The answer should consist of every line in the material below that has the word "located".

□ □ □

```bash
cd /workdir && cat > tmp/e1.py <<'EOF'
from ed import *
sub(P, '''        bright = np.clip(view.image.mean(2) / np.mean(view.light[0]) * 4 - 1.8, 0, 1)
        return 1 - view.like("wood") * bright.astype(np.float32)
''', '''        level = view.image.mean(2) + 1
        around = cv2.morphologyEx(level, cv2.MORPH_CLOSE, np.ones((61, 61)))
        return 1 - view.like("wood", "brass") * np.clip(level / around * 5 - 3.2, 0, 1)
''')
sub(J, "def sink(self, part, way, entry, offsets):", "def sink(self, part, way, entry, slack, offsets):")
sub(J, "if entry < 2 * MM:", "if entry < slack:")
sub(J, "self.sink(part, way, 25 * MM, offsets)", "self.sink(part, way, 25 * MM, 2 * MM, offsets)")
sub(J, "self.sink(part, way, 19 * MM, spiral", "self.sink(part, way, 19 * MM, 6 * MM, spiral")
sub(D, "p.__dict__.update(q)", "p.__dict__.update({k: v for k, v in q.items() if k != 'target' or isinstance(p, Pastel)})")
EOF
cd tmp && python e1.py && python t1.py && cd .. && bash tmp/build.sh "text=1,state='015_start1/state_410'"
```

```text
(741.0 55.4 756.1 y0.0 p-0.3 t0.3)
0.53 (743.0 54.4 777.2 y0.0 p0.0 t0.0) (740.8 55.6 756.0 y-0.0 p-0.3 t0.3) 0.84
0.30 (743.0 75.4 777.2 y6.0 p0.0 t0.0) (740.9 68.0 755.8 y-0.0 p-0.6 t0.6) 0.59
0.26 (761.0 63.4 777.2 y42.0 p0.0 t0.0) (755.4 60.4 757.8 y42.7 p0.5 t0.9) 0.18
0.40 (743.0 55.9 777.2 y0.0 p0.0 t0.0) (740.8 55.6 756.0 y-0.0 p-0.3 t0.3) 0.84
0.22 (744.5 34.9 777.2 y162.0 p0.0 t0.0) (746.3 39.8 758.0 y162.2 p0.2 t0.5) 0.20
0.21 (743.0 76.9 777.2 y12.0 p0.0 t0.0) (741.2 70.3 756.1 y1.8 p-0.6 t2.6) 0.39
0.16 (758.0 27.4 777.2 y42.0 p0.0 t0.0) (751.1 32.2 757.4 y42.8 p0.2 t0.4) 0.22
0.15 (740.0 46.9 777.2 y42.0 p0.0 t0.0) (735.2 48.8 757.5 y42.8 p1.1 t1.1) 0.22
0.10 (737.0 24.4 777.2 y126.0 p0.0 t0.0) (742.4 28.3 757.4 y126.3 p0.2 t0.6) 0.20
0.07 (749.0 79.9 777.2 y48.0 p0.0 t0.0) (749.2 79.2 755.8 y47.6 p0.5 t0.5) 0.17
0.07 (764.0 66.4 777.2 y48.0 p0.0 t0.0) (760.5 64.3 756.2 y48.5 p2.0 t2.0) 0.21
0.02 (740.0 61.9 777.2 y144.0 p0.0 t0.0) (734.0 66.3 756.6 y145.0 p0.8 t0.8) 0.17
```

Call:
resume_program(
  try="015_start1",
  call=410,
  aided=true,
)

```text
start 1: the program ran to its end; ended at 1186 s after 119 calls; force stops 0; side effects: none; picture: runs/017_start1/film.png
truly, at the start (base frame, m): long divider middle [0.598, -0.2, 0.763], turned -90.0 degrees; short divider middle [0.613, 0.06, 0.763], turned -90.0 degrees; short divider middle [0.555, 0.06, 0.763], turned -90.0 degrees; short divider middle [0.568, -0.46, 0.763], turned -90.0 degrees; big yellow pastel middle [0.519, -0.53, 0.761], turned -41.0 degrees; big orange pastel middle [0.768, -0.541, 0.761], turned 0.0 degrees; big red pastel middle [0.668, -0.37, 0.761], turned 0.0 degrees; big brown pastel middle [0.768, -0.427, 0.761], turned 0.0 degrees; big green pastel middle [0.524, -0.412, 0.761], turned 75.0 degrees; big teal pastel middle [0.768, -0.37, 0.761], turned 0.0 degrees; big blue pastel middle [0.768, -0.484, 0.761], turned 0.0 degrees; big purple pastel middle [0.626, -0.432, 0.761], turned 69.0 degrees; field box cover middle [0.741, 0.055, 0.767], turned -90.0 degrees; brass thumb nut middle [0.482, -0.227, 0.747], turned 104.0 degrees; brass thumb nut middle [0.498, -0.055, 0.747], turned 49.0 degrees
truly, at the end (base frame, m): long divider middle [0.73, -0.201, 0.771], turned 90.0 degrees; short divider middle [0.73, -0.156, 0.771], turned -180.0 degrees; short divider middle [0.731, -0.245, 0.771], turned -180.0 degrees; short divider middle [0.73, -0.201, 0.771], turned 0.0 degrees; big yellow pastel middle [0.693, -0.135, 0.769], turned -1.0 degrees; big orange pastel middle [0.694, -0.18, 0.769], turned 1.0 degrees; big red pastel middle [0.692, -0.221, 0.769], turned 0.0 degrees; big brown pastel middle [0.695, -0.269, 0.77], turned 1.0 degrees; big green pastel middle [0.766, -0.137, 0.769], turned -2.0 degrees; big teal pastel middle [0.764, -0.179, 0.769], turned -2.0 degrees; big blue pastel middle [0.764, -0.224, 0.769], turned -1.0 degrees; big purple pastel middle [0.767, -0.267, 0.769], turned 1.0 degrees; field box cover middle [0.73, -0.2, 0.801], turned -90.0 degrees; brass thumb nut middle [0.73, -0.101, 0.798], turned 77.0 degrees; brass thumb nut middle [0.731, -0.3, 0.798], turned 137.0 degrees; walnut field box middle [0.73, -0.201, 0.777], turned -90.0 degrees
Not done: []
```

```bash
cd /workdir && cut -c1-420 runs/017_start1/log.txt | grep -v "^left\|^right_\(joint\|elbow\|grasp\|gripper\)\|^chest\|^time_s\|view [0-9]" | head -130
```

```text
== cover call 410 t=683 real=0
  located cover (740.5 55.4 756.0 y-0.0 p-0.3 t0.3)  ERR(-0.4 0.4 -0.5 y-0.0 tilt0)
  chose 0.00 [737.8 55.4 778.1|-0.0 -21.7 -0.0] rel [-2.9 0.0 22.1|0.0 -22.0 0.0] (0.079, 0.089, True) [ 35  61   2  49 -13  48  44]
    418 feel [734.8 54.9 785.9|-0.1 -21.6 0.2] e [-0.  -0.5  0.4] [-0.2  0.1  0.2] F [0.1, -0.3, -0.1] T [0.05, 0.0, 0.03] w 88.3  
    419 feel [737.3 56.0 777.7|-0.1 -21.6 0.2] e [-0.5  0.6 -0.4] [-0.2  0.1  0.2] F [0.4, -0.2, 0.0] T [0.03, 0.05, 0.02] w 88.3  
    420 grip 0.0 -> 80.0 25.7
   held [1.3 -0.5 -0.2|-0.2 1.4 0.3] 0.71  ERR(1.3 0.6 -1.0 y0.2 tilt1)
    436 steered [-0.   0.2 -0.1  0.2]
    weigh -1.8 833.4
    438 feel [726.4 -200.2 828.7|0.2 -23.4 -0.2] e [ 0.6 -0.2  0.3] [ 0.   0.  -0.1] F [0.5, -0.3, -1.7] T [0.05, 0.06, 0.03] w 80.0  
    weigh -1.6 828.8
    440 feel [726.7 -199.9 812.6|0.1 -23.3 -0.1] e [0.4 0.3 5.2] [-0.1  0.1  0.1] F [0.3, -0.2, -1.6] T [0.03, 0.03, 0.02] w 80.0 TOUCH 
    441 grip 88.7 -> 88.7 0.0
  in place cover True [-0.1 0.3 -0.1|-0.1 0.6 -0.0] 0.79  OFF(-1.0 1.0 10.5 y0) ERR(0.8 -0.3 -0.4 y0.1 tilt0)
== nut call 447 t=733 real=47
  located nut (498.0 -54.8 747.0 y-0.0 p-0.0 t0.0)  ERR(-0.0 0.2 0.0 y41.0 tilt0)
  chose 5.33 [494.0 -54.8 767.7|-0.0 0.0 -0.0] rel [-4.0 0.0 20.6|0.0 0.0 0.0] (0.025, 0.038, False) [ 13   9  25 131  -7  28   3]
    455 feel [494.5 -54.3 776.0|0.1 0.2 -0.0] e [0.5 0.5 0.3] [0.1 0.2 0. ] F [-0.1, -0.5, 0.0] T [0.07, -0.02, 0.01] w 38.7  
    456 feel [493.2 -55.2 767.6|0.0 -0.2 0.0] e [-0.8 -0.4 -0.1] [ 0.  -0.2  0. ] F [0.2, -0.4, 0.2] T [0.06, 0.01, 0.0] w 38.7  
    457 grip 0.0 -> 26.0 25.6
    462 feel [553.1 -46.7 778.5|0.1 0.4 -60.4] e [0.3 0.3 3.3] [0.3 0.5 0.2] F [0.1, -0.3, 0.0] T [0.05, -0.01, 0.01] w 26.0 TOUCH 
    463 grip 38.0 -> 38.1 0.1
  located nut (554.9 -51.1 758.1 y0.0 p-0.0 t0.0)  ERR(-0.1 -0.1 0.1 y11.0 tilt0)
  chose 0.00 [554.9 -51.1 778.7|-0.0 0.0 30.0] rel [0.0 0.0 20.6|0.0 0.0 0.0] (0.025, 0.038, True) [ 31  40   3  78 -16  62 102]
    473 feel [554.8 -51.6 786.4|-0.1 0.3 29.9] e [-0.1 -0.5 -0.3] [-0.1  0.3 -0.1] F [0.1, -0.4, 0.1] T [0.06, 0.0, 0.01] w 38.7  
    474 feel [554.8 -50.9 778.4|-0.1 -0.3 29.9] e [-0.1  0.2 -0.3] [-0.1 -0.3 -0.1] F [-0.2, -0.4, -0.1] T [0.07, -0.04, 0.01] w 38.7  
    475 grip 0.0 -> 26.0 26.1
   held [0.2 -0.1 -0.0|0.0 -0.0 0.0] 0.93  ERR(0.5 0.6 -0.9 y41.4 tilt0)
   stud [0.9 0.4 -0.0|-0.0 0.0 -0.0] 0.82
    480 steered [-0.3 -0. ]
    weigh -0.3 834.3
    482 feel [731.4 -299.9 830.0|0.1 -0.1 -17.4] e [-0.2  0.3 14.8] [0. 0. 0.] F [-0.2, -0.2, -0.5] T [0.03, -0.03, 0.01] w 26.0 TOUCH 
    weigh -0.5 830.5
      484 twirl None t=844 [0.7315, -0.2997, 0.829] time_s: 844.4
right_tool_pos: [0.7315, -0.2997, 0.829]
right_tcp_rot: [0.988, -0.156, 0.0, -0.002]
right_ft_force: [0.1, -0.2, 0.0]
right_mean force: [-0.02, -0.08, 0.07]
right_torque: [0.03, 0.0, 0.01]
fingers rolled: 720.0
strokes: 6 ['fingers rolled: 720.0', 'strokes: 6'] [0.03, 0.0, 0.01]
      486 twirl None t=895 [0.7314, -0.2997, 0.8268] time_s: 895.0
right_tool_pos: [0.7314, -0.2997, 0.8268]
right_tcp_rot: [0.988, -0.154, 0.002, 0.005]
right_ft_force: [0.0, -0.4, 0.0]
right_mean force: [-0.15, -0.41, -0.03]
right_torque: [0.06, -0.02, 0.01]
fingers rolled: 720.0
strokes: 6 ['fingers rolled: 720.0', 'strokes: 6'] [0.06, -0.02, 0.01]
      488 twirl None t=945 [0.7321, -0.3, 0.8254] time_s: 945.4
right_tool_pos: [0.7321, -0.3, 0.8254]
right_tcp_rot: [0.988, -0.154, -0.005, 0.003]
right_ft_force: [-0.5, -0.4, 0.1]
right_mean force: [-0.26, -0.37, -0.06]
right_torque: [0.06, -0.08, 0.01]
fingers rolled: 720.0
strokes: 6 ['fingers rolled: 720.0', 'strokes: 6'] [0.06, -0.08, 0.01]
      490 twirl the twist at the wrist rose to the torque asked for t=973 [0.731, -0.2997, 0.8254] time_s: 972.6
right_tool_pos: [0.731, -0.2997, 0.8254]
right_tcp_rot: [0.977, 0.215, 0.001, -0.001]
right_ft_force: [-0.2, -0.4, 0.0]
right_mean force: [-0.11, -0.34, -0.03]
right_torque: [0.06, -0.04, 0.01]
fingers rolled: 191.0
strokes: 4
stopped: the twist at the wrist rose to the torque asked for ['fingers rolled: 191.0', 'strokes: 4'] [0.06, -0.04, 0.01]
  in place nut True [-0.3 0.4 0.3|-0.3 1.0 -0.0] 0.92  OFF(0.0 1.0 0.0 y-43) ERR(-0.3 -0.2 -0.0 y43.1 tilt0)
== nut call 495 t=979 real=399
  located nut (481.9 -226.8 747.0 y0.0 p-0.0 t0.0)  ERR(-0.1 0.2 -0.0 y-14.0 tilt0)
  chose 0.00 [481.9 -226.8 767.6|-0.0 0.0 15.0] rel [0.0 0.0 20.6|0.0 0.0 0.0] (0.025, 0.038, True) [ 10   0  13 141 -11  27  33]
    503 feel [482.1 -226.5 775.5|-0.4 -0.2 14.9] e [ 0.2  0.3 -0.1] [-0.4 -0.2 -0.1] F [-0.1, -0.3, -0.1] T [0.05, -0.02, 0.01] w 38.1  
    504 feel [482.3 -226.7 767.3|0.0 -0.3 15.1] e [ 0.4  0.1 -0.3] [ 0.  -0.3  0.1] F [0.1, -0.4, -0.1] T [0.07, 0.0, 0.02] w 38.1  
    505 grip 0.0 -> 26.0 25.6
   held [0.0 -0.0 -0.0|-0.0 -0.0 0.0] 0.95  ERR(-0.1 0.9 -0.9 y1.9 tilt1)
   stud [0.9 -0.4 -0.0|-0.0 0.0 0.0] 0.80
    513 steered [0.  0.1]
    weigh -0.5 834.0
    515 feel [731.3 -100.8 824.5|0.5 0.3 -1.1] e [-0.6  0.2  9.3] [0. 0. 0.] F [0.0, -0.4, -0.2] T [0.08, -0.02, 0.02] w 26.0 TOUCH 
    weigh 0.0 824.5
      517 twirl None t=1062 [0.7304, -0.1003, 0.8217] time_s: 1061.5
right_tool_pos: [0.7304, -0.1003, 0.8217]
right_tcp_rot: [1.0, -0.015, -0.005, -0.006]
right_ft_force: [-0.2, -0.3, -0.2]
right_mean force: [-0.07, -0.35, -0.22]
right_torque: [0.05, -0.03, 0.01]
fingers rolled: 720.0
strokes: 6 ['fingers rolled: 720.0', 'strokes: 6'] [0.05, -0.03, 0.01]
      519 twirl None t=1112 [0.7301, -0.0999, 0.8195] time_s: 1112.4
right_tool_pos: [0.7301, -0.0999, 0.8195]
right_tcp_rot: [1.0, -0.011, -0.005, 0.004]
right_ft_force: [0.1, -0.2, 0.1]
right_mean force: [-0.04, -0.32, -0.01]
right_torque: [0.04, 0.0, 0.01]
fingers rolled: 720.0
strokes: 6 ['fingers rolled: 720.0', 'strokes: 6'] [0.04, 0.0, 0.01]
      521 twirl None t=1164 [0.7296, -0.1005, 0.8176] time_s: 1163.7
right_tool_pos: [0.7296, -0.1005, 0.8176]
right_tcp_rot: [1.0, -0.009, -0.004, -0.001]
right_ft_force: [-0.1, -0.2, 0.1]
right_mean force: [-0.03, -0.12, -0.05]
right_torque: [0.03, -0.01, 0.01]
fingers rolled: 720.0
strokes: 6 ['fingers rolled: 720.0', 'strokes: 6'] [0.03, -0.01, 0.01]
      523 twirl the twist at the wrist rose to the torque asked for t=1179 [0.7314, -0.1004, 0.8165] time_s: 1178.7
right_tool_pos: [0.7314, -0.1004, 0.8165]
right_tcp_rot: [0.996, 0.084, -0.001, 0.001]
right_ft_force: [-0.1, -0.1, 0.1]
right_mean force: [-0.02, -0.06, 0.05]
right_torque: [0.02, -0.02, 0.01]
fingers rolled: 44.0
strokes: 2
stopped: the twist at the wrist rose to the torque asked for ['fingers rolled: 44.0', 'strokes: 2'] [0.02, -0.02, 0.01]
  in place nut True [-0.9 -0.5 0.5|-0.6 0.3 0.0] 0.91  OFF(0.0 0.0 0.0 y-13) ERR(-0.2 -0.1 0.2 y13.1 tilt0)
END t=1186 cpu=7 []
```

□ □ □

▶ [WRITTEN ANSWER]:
  located cover (740.5 55.4 756.0 y-0.0 p-0.3 t0.3)  ERR(-0.4 0.4 -0.5 y-0.0 tilt0)
  located nut (498.0 -54.8 747.0 y-0.0 p-0.0 t0.0)  ERR(-0.0 0.2 0.0 y41.0 tilt0)
  located nut (554.9 -51.1 758.1 y0.0 p-0.0 t0.0)  ERR(-0.1 -0.1 0.1 y11.0 tilt0)
  located nut (481.9 -226.8 747.0 y0.0 p-0.0 t0.0)  ERR(-0.1 0.2 -0.0 y-14.0 tilt0)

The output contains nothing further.